Siakam’s case for a forward spot on one of the All-NBA teams is certainly bolstered if games played is a bigger factor than usual, as Kevin Durant (47 games played), Kawhi Leonard (50 GP), and LeBron James (53 GP) would all be out of the mix. Giannis Antetokounmpo and Jayson Tatum seem destined for deserved First Team spots, while Jimmy Butler, Julius Randle, Lauri Markkanen, and Jaylen Brown look like the stiffest competition.

Realistically, Randle looks like a guarantee for a forward spot after bouncing back with a tremendous individual season as the Knicks flirt with 50 wins. Jimmy Butler has averaged 22.8 points, 5.9 rebounds, 5.3 assists, and 1.8 steals on a career-best true shooting percentage of 64.3. The Heat also have more wins than the Raptors. That leaves Brown, who has spent the majority of the season in a secondary role to Tatum on a Celtics team locked into the 2-seed, and Markkanen – who has also been outstanding but plays for a team that, despite exceeding expectations entering the season, will not make the Play-In tournament.

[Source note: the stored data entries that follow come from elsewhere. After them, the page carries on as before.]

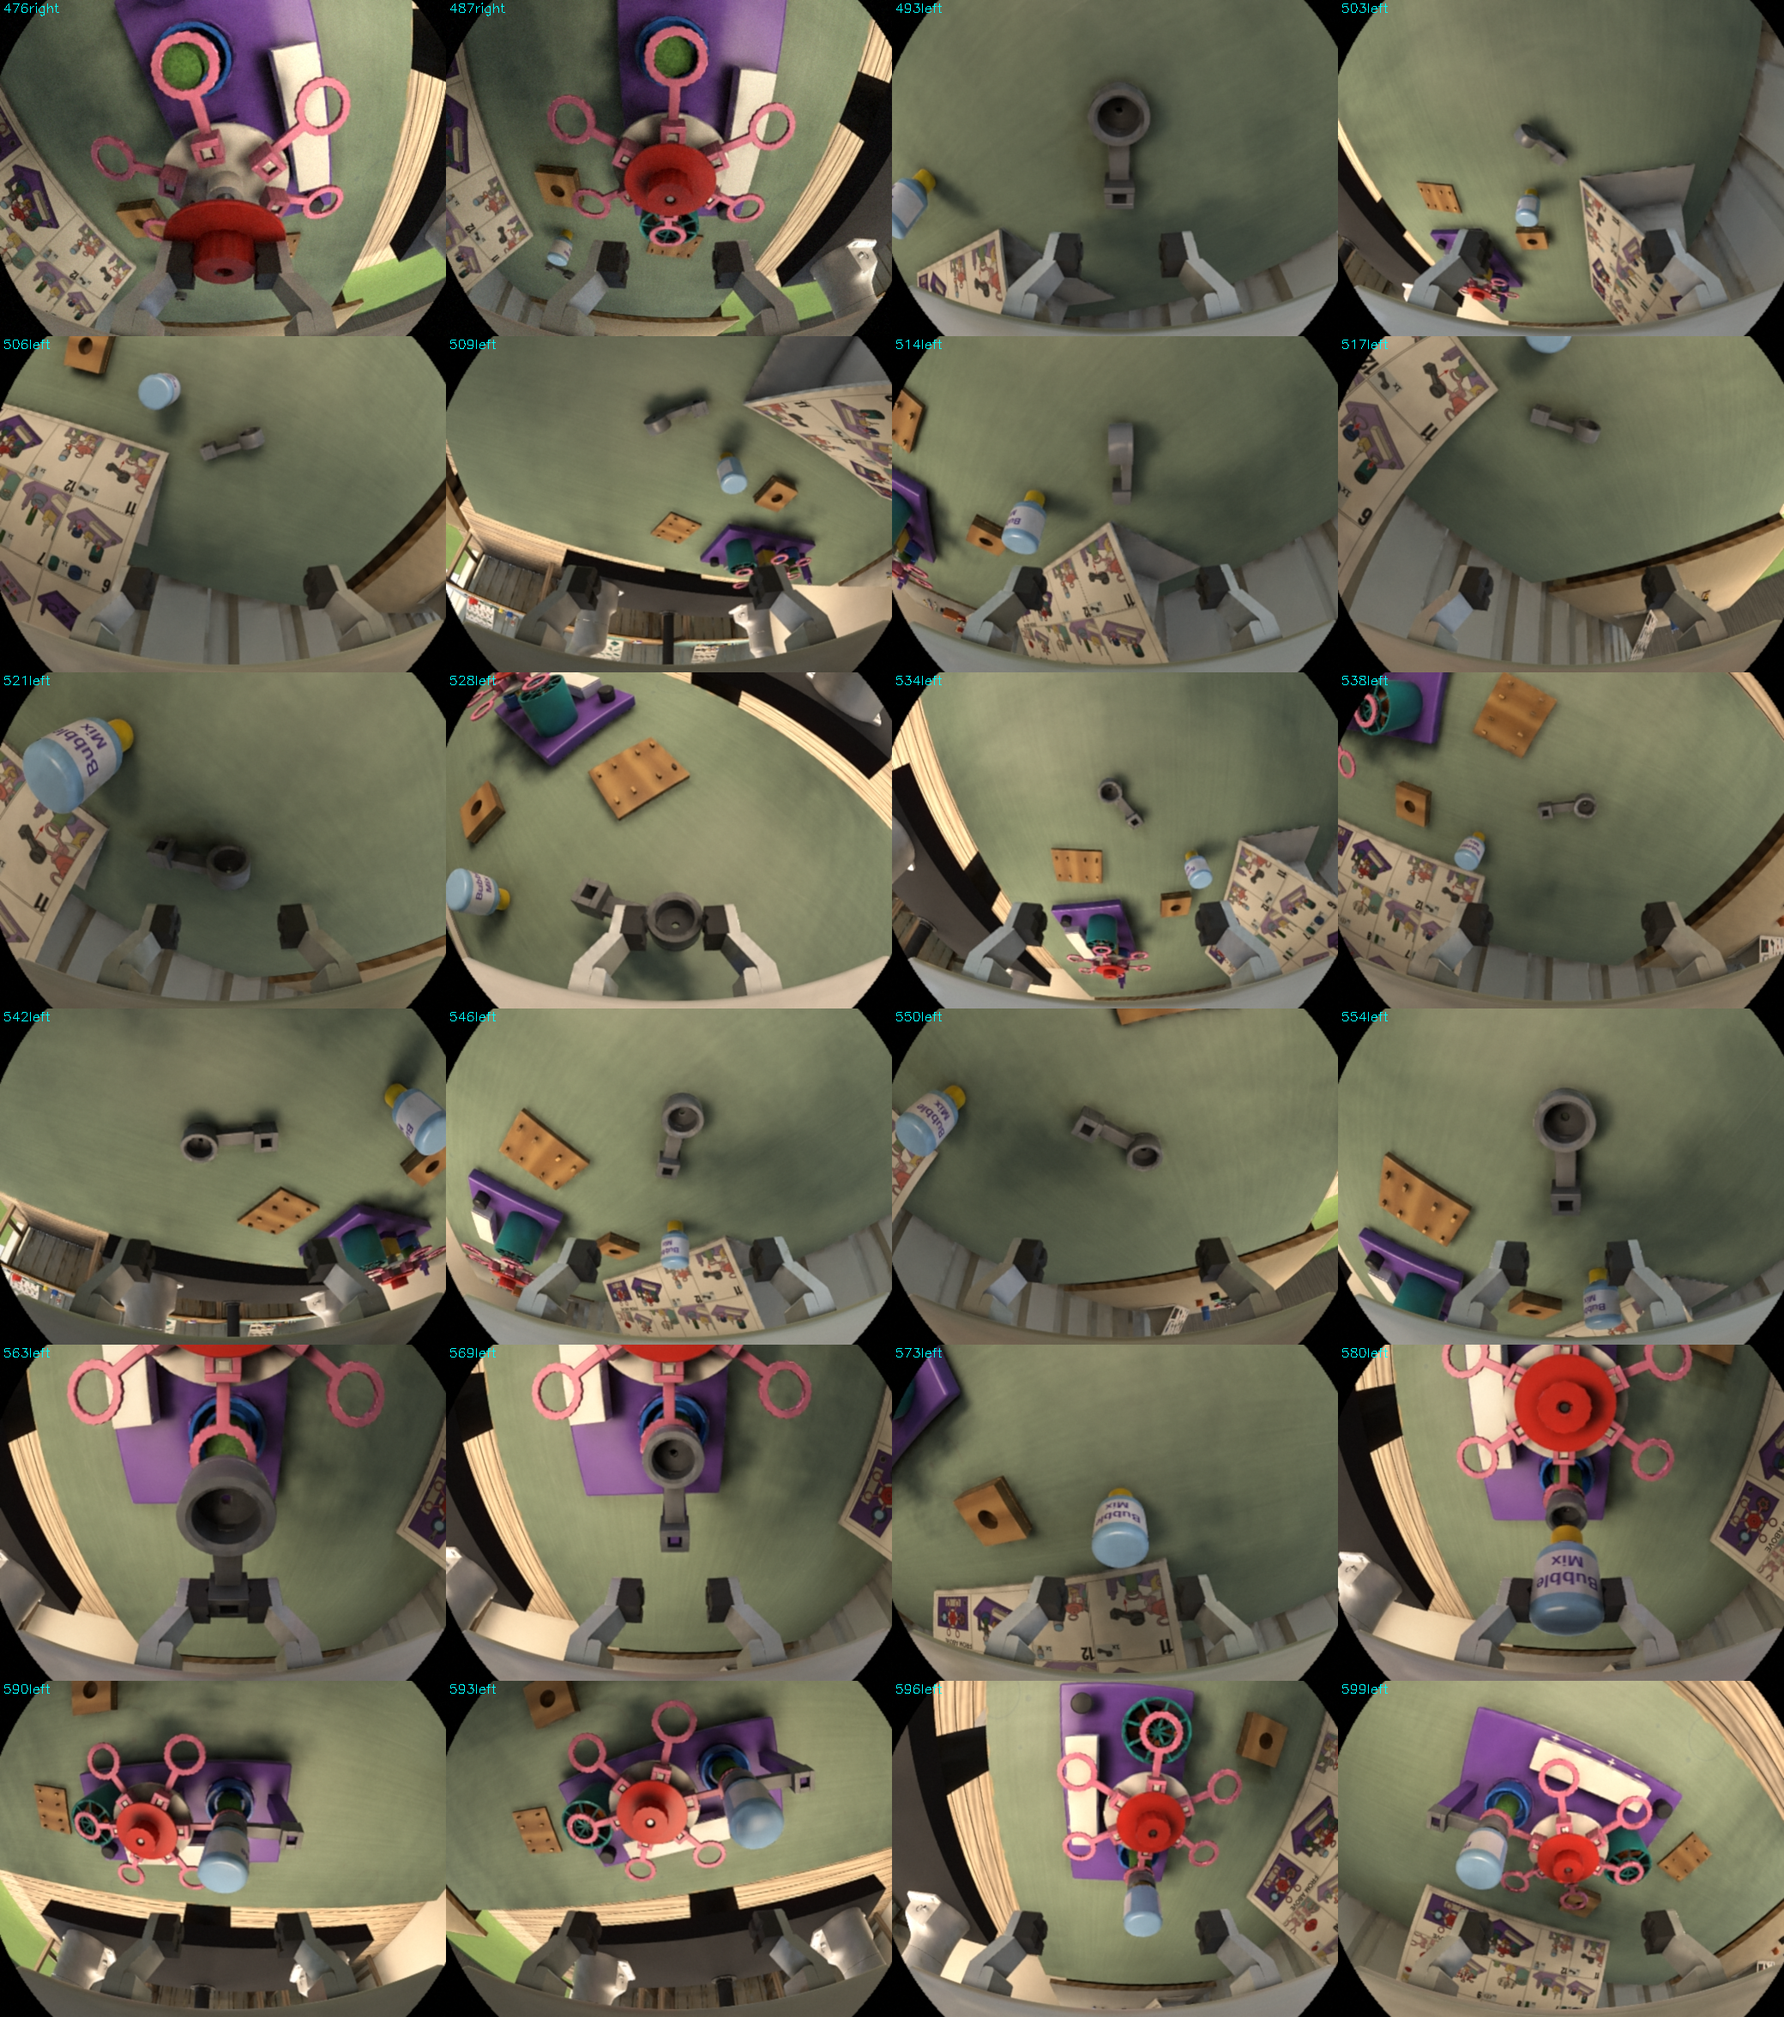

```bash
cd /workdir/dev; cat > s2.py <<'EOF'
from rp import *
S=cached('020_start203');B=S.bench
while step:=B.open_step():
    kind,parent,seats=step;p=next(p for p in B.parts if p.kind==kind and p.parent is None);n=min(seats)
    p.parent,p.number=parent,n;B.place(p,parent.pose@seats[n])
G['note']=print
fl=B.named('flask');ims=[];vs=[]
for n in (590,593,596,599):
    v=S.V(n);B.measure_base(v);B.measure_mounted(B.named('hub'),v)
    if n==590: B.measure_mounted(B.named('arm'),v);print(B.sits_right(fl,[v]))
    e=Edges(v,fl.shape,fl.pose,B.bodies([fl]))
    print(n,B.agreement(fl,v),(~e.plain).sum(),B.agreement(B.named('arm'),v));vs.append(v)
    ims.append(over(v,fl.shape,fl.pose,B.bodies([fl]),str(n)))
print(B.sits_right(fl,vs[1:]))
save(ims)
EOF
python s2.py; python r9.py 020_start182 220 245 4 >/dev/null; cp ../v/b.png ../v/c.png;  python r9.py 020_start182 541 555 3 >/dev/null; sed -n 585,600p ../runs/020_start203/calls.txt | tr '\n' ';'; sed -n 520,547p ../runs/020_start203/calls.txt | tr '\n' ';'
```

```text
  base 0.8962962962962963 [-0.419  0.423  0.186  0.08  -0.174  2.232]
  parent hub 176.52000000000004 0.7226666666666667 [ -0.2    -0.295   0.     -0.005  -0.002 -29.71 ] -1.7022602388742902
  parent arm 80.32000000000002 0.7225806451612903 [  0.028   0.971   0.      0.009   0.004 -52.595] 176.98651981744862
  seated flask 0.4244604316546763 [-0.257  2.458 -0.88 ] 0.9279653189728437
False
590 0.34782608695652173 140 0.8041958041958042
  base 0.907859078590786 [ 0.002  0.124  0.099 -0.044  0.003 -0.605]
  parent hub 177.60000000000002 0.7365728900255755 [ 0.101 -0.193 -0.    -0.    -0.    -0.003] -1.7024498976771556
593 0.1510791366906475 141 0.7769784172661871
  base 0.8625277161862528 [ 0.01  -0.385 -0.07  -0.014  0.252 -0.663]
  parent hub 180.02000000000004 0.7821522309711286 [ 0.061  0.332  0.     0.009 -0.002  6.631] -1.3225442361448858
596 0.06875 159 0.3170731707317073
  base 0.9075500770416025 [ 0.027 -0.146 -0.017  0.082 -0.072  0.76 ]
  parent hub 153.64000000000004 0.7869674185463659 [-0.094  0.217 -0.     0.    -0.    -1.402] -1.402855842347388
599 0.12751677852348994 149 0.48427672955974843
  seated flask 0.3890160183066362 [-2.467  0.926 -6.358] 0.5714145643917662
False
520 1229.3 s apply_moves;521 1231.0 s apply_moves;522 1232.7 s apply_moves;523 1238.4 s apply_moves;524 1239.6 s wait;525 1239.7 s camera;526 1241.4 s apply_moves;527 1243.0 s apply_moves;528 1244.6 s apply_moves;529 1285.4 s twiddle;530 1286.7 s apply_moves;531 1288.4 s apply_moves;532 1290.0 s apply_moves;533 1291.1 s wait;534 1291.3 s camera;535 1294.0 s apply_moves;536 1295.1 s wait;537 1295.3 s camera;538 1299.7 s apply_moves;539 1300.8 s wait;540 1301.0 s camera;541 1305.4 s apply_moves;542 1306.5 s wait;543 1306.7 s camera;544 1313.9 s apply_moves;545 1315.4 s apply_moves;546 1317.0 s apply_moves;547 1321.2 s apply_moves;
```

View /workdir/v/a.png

An X-Factor will be if Brown – averaging 26.6 points, 6.9 rebounds, 3.5 assists – sneaks in as a guard, where if the same 65-game logic were to be applied this season, both Steph Curry (54 GP) and Damian Lillard (58 GP) would miss out and thereby open up room to work with there.

This looks like a battle between Markkanen and Siakam for the final forward spot, one player who announced himself on the NBA stage as a great scorer with 25.6 points and 8.6 rebounds and shooting 50 percent from the field as well as 39 percent from deep, while the other has impressively added to a more established resume with 24.2 points on 48 percent shooting, 7.8 rebounds as well as 5.8 assists, and despite his Raptors falling short of expectations, the team still has more wins than the Jazz. Siakam has also played almost 350 minutes more than Markkanen, which based on the latter’s per game average would be about 10 games worth.

Voting this year will be less clear cut than years to come when we know there will be a minimum games played stipulation, and that makes it harder to know what to expect with Siakam’s standing for All-NBA. As he said, though, all he can do is control what he can control, and the evidence this season shows that he has certainly done that.

Siakam is steadily normalizing his greatness, and that’s something that shouldn’t be taken for granted.